The goal of this exploratory proposal is to test the efficacy of adult progenitor cells in amyloid- dependent and amyloid-independent mouse models of Alzheimer's disease (AD). AD poses an increasing burden on society and at present there is no cure or disease modifying treatment. With the continuing failures of anti-amyloid therapies in clinical trials, there is an urgent need for testing alternative strategies aimed at a wider range f targets. Growing evidence suggest that AD is a complex, heterogeneous disorder caused by both amyloid and non-amyloid mechanisms and that neuroinflammation, an invariant feature of AD, may be causally associated with late onset AD. Previous studies in our laboratories have collectively demonstrated: (1) neuroinflammation plays a crucial role in AD pathogenesis; and (2) intravenously administered bone marrow- derived Multi-potent Adult Progenitor Cells (MAPC) exert anti-inflammatory effects and protect rodents from stroke and brain injuries. We propose to leverage novel methodology of intravenous MAPC administration to target inflammation in AD using APPPS1 mice (expressing mutant APP and Presenilin 1) and AICD-Tg mice (expressing APP IntraCellular Domain) as amyloid- and non-amyloid models of AD phenotype, respectively.
In Aim 1, we will inject MAPC, once a month for 4 months, prophylactically prior to the appearance of neurological symptoms and test the mice for memory deficits in four different behavioral paradigms. In addition, we will examine the brains for tau phosphorylation, gliosis, cytokine levels, and blood-brain barrier deficits. In the second arm of the study, we will inject MAPC therapeutically once a month for 4 months after the signs of memory deficits become apparent and test mice for the behavioral deficits and brain pathologies described above. The studies in Aim 2 are aimed towards examining the underlying mechanism(s) of intravenously administered MAPC and will test the hypothesis that the effect of MAPC is mediated by downregulation of peripheral immune responses.

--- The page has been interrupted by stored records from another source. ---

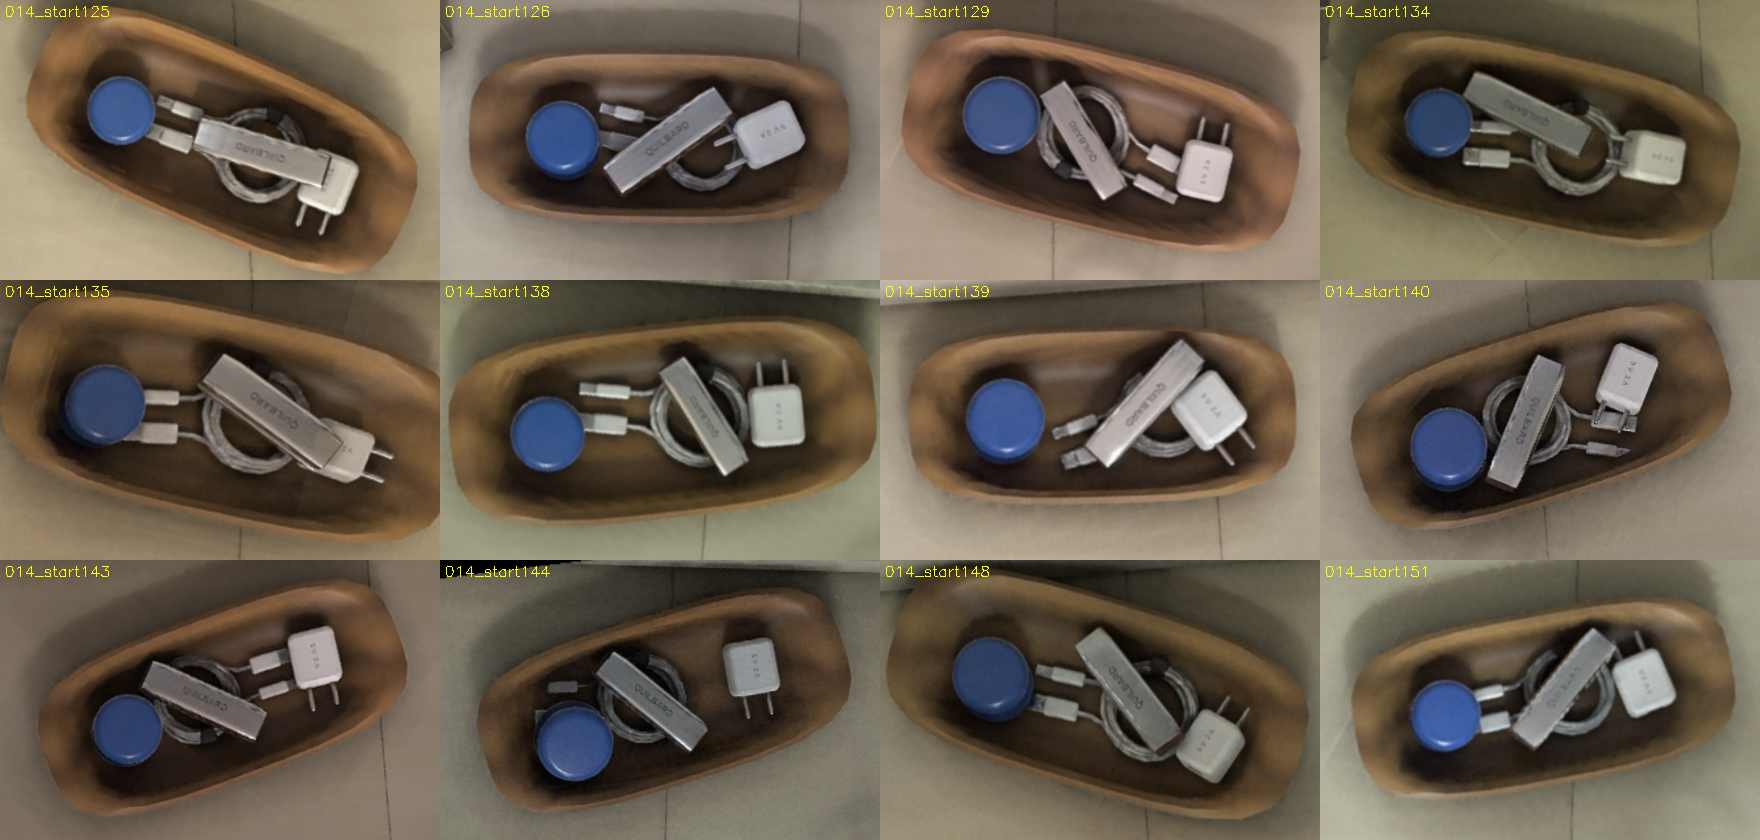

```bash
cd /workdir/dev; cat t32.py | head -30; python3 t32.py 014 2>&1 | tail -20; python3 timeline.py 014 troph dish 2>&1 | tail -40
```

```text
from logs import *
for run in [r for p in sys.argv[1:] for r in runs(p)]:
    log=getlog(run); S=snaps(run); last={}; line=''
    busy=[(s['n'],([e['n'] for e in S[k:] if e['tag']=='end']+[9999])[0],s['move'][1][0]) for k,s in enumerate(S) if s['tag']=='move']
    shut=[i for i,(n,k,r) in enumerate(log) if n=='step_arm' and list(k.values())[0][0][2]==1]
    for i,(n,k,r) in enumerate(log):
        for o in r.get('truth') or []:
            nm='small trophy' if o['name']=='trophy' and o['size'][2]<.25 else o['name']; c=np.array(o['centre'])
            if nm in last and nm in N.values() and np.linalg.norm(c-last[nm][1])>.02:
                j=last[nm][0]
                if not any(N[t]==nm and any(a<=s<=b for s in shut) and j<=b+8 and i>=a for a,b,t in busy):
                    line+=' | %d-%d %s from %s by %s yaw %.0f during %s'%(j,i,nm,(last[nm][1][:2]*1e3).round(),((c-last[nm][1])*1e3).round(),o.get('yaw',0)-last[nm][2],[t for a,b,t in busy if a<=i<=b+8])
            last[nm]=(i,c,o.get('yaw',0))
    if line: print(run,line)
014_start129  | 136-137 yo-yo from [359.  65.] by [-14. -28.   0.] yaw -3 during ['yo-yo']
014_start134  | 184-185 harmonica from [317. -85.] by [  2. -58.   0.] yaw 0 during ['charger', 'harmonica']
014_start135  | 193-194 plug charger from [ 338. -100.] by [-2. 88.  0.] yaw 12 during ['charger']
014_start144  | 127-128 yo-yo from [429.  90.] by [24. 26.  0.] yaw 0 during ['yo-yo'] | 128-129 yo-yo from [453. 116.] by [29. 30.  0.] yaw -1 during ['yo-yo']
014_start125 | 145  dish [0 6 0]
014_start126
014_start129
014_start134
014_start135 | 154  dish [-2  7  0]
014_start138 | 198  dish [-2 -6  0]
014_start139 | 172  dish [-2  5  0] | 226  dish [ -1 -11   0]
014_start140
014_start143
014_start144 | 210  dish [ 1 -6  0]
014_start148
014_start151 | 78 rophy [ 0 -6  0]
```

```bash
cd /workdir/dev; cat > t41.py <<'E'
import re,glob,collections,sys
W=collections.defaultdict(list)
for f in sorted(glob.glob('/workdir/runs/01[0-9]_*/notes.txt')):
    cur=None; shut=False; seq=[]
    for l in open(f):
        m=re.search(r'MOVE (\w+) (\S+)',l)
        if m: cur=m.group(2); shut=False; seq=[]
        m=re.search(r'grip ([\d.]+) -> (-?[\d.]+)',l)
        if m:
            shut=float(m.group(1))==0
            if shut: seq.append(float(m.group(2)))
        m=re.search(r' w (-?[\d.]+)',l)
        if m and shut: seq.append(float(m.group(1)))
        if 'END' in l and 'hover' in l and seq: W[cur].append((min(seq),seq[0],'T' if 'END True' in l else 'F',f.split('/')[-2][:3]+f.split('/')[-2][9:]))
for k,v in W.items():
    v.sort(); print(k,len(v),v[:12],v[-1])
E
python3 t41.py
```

Spleens will be isolated at the end of the treatment period and splenocytes will be examined to identify activated macrophages, granulocytes, T cells, B cells, etc. In the second arm of the study, we will isolate spleen RNA and perform gene expression analysis to determine whether MAPC treatment blocked the activation of immune gene networks. The proposed studies will demonstrate to what extent adult progenitor cells are effective in preventing AD pathology and rescuing behavioral deficits in both amyloid-dependent and amyloid-independent mechanisms of AD. These studies will also determine whether MAPC are effective therapeutically or need to be used prophylactically. Our studies will examine the potential mechanism(s) underlying the effects of MAPC in AD mouse models and may uncover new molecular drug targets for further exploration.
As the American population ages rapidly, there is an urgent need for an effective treatment that will halt or reverse the devastating effects of Alzheimer's disease (AD). Presently, there is no cure or disease-modifying treatment against AD and anti-amyloid drug trials have yet to achieve success. There is growing evidence that AD is a complex, multifactorial disease that involves both amyloid and non-amyloid pathogenic mechanisms and that neuroinflammation plays a crucial role in AD pathogenesis. We propose to use the unique potential of stem cell therapy to downregulate neuroinflammation in two mouse models of AD phenotype. Our proposal will help in determining the protective effects of adult progenitor cells in both amyloid-dependent and amyloid-independent mechanisms that contribute to AD. These studies may form a basis for initiating phase I clinical studies using progenitor cells and may identify new drug targets against AD.